The 4 E’s of the Resurrection : Evidence that Adds Up



1.                  Empty Tomb: Whether or not because of a resurrected Jesus Christ, the tomb His corpse occupied was without a corpse two to three days later. Joseph of Arimathaea and Nicodemus reverently embalmed the body of Jesus, and buried Him in a specific tomb (John 19:38-39). Having laid Him in it, they sealed it with a very large stone. The dead body of the Lord was in that tomb, the “last nail” having been put in, so to speak. On the following Sunday morning, when Peter, John, Mary and others came to this very tomb, they found the arrangement disturbed. The stone had been rolled away, and there was no body in sight. Whether the corpse was stolen, carried elsewhere, or raised to life is not the point of disputation here. The point is the tomb was assuredly empty, by the witness of these visitors. The facts surrounding this discovery by the disciples cannot be dismissed as made up. They entered the tomb, saw no body but grave clothes instead, and despaired over its emptiness. But what became of the body?  

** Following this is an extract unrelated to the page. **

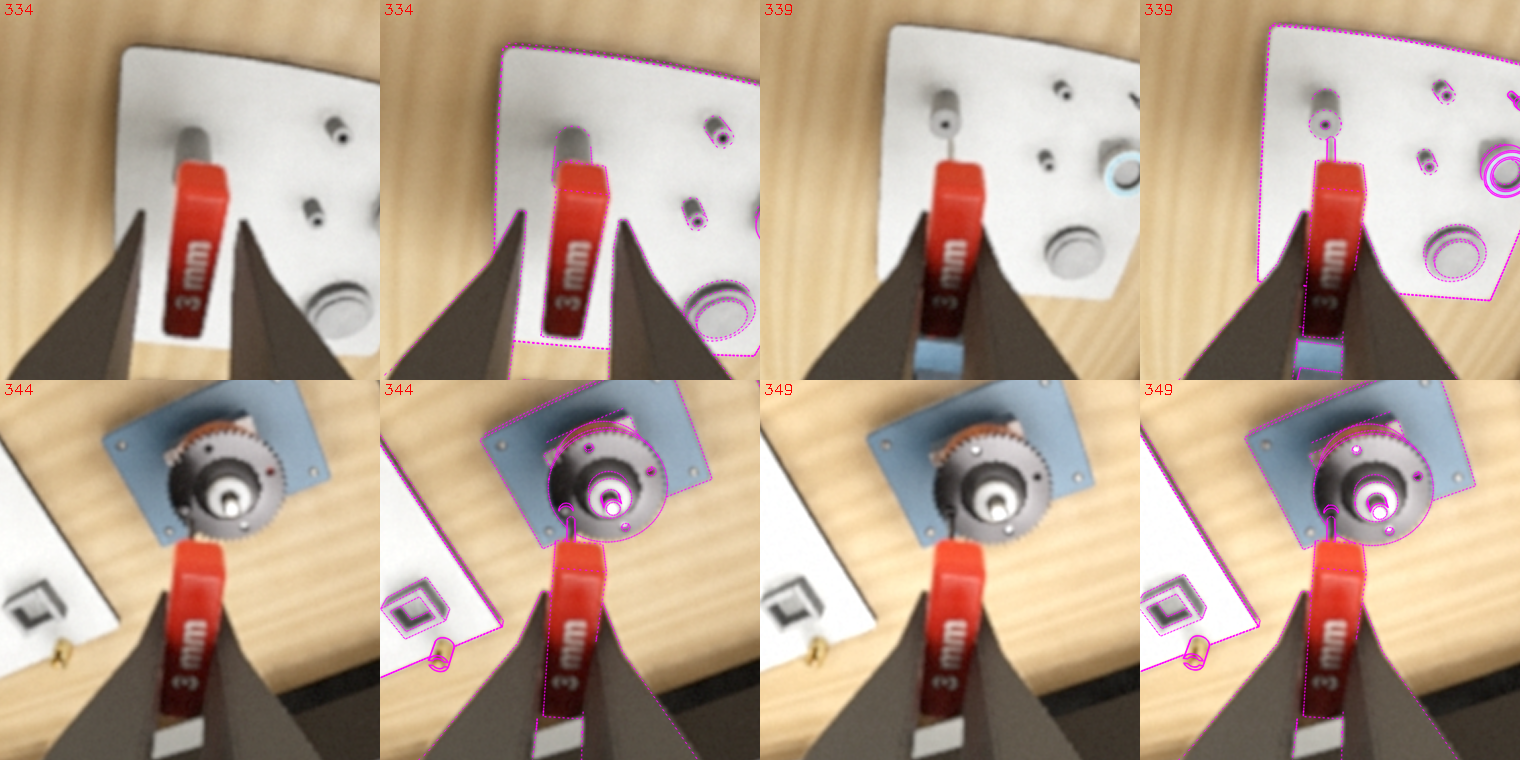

2.                  Eyewitnesses: Eyewitnesses beheld not only an empty tomb, but the person whose corpse they expected to see in it. Mary, like the others, expecting to find at least the corpse (John 20:13), sees the person of the Lord – the person who was embalmed and buried, was now raised to life. He was seen not only by his close followers such as Peter, James, John, Mary, and others, but by over 500 people (1 Cor. 15:6). It is not just one or two who claim to have seen Him, but more than 500. The word of 500 people cannot be treated as concocted. In Jewish tradition it required two or three witnesses (Deut. 19:15) to establish a matter as fact. Here we have 500 who establish that they, as a matter of fact, saw the risen Lord, and Paul says that most of them were still alive and available to be questioned about it at the time he writes I Corinthians. To say this is made up, is to show allegiance to a position bent on disproving the truth of the matter.    

3.                  Early Epistle: One of the charges leveled against the canonical Gospel accounts is that they are too late in composition to be true (so Jesus Seminar scholars). The question to be asked is, “Late by what standard?” In reply to this claim, firstly, they were not late, but perfectly timed so that what was known by eyewitnesses in one generation was then passed on to the next via written record. But let’s suppose for the sake of argument that the Gospels were late, there is yet an earlier record that is overlooked – the letter of the Apostle Paul to the Corinthians. Scholars agree that this was written well within twenty to thirty years from the actual event of Jesus’ resurrection. And in chapter 15, Paul emphatically explains the utter hopelessness of the Christian faith, if there was no resurrection of its Founder.

4.                  Endangered Lives: It is interesting that Paul would defend a faith in which the hope or hopelessness of followers hung on the actuality of the resurrection of Jesus. The Jewish disciples’ worldview on the resurrection had changed from expecting only an End Time resurrection, to seeing Jesus’ resurrection in their own lives. It takes something otherworldly to change the worldview a community previously held for nearly two and a half millennia. This change in worldview caused these early disciples to put their lives in danger by telling the world about the resurrected Christ they saw. They were not merely promoting a religion, but passionately inviting people to experience the very resurrection power of Christ for themselves, by believing in Him. They were willing to die because they knew they would live again when they were raised from the dead with glorified bodies, just as the Lord promised them, and proved by first demonstrating it.

SO WHAT? When you understand that this evidence adds up, you will know that Jesus is not any dead god. He is the living Lord and Savior, God of all gods. Every word He spoke is true. That being the case, if you do not believe in Him, you will miss out on resurrection to eternal life and instead be resurrected to eternal separation from God. If you are a believer, be reminded that we serve a living Lord, and ought to therefore be living lives worthy of Him – lives that teach the unbeliever the reality of the hope found in Jesus. Only such a life points to a living Jesus.